John has sponsored 13 TLSN oral history podcasts and fully embraced TLSN’s primary mission. He is also among the first to share his podcast on the TLSN website. His podcast chronicles the 1977 NIT Championship.
John says, “Our 1977-78 team was the first to play in the Special Events Center ( the Drum now imploded), and we were undefeated at home. After our inaugural season at the Drum, it was reported that we averaged the third-largest home attendance in the nation, with an average of around 12,800 fans that season.”
You can find the link to John’s oral history podcast, along with photos and written content, at:
John is #24 in the photo above.
John’s podcast is at the link https://texas-lsn.squarespace.com/john-carsey-basketball-under-coach-black-and-coach-lemons-1-1
John says, “While we certainly had our stars, particularly the Big Three of Johnny Moore, Ron Baxter, and Jim Krivacs, no player (even the lone walk-on) was made to feel lesser. We all appreciated that it was a total team effort to push everyone to be better, and there was no class system.”
John continues, “One of Coach Lemons’ motivational tools was using each practice between games as a “tryout” for the next game. Nobody’s “job” was secure. We scrimmaged with the starters from the last game wearing white jerseys and the rest in orange.”
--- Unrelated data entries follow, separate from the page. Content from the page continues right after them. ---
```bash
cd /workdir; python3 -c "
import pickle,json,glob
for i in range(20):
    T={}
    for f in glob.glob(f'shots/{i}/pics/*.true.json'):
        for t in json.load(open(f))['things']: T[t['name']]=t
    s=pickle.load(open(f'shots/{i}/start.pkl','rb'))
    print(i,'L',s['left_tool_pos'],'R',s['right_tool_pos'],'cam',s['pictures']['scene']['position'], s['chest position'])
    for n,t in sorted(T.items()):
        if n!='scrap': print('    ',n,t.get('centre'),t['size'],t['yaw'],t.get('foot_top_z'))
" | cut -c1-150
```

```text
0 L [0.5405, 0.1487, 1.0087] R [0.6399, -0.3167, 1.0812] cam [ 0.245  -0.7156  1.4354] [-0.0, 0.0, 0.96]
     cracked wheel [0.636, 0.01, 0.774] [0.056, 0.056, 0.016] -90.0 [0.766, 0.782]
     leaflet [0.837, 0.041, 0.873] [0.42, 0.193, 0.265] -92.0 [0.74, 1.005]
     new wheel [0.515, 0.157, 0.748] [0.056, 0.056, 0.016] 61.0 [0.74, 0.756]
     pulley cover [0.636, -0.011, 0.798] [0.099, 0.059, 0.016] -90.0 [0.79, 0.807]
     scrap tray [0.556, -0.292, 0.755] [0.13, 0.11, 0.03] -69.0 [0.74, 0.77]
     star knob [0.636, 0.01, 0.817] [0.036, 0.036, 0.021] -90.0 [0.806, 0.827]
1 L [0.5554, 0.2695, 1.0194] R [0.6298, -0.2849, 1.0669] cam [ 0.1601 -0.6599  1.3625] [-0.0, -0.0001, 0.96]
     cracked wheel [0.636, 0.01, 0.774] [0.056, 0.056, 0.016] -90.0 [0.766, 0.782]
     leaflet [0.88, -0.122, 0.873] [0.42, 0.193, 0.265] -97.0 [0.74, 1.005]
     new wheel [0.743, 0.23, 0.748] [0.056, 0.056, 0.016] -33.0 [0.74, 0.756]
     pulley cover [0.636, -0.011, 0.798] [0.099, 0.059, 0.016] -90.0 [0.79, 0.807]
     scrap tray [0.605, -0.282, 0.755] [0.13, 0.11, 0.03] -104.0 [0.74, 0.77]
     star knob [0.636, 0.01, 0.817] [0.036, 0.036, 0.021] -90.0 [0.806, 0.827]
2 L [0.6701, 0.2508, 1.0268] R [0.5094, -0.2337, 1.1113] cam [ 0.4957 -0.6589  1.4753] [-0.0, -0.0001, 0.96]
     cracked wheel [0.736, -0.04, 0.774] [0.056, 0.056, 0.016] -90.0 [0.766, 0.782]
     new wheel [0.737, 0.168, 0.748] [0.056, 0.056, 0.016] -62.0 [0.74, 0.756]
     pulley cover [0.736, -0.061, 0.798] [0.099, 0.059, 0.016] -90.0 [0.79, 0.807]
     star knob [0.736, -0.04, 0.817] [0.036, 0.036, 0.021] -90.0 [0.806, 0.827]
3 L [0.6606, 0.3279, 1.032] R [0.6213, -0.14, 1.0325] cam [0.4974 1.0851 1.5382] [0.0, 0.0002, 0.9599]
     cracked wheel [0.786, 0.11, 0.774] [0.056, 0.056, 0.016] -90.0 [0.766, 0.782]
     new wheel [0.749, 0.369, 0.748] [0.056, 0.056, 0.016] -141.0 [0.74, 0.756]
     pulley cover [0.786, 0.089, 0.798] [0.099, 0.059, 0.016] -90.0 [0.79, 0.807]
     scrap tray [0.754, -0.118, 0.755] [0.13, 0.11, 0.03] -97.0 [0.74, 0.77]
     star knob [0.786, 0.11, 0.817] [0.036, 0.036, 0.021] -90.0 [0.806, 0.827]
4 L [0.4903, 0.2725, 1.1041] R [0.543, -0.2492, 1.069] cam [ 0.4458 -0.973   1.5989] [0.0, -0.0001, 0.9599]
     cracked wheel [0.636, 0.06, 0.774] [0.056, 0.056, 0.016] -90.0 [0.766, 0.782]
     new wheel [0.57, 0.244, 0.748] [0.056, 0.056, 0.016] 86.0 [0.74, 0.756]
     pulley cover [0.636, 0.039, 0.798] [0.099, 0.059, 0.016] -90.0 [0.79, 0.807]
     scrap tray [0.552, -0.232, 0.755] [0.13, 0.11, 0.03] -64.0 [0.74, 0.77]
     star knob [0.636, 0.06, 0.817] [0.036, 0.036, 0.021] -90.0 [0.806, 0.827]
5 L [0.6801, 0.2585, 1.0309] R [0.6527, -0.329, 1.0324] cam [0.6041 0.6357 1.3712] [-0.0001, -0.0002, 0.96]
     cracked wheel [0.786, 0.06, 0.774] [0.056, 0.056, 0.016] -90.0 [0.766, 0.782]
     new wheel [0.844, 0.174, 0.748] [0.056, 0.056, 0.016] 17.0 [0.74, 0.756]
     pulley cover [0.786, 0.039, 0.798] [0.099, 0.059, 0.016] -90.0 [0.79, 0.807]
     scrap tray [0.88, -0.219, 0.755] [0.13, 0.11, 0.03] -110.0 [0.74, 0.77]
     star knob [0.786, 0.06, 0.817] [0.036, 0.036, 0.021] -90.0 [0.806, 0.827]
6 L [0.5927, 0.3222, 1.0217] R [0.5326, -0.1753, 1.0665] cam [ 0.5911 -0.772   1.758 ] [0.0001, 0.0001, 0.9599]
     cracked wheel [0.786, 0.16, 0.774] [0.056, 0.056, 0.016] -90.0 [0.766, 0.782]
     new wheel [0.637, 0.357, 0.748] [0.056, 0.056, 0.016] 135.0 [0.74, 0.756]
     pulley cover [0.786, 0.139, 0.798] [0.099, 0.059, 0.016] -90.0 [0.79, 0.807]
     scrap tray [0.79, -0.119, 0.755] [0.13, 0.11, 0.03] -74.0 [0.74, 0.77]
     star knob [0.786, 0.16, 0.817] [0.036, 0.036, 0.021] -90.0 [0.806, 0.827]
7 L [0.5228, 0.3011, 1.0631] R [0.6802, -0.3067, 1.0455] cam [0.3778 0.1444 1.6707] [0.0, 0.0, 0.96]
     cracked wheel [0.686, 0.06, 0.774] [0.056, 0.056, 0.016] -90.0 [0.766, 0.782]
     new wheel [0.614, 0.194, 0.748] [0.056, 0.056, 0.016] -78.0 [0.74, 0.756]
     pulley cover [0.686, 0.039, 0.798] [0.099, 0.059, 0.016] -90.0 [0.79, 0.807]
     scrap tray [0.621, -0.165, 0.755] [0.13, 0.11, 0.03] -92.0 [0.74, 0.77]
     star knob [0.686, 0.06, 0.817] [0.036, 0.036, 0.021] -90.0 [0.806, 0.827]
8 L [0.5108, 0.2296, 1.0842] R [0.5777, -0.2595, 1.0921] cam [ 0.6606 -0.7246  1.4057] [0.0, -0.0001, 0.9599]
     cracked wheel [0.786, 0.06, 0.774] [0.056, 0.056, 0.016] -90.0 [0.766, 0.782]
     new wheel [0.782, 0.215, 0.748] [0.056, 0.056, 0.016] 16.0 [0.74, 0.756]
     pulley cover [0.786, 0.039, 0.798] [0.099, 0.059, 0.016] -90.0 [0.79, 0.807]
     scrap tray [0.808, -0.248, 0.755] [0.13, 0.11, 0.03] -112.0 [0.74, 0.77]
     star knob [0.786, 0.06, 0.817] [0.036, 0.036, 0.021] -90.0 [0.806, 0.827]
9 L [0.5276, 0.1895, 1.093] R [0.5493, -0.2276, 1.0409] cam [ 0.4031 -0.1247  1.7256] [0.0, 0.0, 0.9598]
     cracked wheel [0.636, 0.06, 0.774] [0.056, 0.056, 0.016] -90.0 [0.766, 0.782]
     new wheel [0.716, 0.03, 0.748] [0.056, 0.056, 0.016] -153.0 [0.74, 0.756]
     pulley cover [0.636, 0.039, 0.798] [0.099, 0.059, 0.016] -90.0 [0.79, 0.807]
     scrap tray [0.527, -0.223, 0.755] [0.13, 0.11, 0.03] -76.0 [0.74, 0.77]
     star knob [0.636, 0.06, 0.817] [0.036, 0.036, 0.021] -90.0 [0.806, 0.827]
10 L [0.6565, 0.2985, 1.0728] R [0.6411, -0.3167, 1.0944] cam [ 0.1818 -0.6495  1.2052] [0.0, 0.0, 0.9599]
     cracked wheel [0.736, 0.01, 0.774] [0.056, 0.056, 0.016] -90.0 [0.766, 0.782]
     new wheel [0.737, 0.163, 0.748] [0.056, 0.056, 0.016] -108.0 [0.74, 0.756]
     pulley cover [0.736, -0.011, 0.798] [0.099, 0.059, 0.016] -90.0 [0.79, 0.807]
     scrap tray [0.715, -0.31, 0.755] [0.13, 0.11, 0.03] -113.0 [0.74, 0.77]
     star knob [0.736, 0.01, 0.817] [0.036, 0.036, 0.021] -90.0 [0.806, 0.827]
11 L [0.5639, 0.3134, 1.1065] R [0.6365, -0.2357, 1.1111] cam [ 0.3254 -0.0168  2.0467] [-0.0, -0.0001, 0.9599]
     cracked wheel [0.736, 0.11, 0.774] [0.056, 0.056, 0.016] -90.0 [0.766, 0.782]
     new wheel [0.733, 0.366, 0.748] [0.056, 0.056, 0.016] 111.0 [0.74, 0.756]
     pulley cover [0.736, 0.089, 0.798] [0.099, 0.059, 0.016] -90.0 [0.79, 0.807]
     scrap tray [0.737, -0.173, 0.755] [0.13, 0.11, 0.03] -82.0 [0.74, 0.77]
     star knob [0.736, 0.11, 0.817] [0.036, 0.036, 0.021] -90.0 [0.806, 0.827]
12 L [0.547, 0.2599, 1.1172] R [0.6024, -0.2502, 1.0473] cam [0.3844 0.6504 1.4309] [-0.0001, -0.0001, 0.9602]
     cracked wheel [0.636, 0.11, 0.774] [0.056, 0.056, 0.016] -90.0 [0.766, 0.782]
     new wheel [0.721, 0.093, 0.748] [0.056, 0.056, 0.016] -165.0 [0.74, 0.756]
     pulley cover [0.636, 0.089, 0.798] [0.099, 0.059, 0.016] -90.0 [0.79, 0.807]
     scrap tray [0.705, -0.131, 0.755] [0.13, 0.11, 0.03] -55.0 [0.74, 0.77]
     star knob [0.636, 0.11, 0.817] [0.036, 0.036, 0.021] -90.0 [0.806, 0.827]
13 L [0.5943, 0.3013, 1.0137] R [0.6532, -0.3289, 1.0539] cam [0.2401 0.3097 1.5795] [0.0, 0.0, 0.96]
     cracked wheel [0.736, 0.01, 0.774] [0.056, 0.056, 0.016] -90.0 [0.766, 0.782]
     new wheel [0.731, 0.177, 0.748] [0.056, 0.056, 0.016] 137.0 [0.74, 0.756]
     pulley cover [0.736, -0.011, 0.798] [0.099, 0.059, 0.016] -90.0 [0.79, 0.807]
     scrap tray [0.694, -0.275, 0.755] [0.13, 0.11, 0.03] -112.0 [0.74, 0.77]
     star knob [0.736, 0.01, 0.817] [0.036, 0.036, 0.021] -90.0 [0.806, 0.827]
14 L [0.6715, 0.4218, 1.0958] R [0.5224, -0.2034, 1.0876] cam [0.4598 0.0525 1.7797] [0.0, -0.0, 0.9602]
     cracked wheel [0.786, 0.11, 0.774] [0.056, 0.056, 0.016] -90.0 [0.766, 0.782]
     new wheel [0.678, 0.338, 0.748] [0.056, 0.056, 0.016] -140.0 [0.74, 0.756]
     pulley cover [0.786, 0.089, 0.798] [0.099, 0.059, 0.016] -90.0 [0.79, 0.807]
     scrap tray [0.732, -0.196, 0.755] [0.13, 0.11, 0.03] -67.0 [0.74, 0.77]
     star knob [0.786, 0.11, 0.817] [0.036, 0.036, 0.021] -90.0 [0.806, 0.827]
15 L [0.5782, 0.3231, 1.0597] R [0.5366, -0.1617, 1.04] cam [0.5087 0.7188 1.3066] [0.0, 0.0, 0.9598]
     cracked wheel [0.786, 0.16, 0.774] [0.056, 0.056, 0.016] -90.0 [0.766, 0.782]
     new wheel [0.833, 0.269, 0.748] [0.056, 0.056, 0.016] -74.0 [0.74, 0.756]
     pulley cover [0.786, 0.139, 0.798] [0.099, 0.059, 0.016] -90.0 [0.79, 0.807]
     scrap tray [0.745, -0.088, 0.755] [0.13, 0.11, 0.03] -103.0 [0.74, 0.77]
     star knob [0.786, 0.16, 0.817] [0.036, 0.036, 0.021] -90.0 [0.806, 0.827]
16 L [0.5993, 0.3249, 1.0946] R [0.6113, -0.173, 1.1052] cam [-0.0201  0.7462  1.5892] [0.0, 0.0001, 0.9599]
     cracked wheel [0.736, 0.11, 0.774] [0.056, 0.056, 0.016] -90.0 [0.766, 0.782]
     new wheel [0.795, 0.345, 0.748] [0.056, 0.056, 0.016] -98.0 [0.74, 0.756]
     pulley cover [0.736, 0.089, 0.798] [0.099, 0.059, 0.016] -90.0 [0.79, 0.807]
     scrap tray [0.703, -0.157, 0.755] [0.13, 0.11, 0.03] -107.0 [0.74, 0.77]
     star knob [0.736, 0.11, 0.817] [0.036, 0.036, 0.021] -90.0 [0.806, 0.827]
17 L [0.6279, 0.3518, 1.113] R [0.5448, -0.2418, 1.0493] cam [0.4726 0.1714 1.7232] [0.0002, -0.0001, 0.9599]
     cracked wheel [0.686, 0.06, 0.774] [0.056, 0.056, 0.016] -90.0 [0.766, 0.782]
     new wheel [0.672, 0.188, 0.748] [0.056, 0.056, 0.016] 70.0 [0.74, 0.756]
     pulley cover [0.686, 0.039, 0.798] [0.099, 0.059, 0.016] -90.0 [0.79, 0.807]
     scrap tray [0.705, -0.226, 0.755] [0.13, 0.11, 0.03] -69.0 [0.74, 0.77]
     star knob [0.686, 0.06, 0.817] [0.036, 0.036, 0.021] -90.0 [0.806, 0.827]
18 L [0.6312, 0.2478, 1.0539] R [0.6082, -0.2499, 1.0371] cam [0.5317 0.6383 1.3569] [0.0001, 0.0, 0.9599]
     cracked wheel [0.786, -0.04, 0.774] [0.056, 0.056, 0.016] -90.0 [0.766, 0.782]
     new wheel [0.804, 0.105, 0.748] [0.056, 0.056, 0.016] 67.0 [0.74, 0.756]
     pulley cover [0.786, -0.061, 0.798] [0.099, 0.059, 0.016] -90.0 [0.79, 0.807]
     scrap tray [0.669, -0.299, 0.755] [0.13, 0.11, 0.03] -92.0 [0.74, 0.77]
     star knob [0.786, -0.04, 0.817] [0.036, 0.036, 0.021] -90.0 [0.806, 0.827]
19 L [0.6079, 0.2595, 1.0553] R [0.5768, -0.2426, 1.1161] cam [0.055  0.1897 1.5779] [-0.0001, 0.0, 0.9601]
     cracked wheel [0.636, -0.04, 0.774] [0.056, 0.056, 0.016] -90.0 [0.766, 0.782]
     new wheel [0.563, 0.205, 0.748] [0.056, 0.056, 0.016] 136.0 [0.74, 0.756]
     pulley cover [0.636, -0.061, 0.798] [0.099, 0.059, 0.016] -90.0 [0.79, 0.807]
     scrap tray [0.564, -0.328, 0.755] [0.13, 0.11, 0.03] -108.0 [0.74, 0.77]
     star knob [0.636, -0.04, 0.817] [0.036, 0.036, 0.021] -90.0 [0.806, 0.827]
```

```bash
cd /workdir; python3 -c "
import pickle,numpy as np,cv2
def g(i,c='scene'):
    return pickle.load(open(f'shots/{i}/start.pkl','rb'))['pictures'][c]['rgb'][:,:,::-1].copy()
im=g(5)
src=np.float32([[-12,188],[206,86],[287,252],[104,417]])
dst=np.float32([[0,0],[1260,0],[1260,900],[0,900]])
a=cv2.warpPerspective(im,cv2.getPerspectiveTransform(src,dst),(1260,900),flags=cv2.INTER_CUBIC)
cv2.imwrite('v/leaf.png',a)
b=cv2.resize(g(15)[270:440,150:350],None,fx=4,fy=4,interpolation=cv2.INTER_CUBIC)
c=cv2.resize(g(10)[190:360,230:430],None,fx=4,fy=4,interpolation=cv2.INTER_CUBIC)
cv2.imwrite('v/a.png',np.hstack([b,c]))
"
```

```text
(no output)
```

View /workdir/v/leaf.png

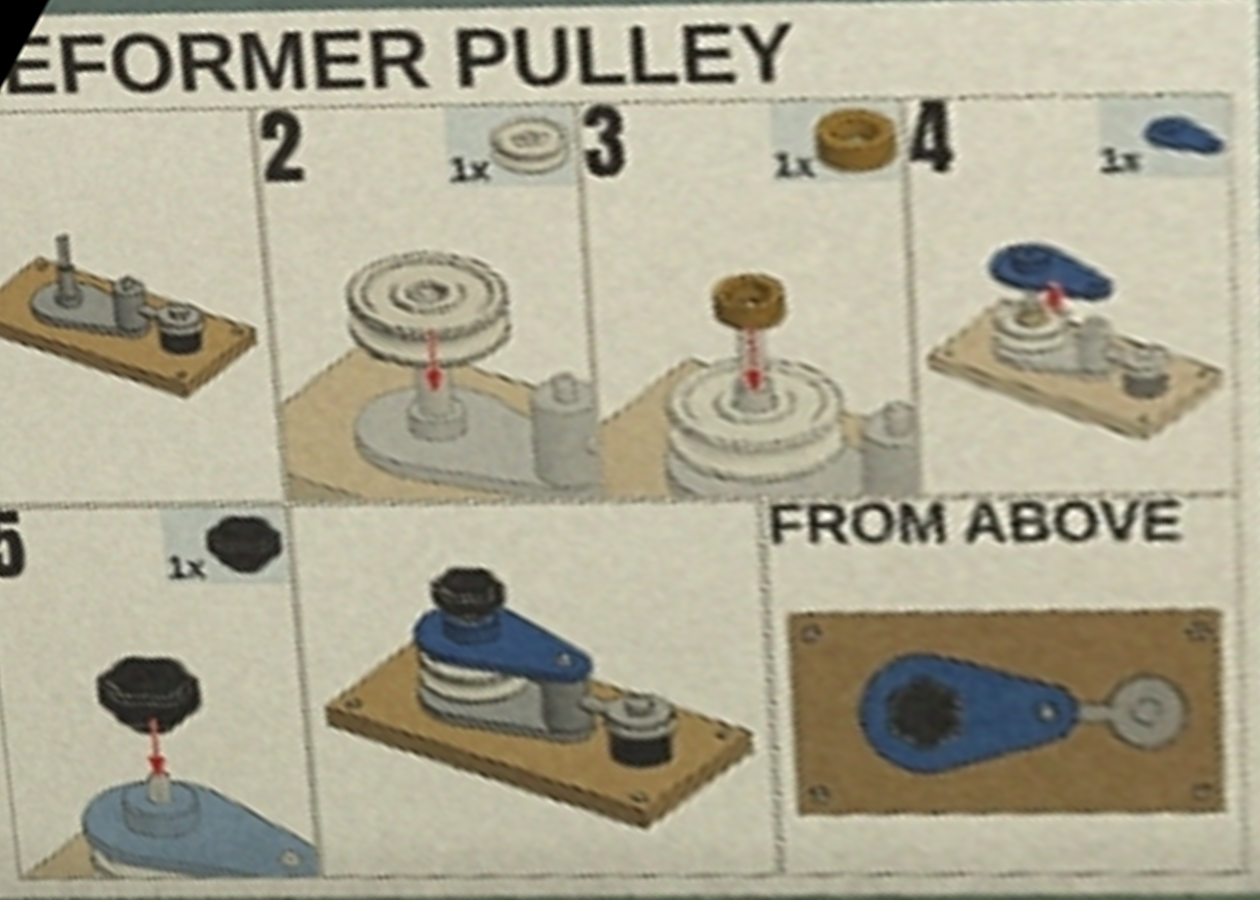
“If at any time during practice, Coach felt that an orange-jersey player was more deserving at that moment of starting the next game, he would have that player switch jerseys with whichever player in a white jersey he felt was faltering. Whichever five were wearing white jerseys at the end of the last practice prior to the next game were the starters for that game.”
We are excited to welcome John Carsey, a notable Longhorn brand builder, to the Board of Directors of TLSN.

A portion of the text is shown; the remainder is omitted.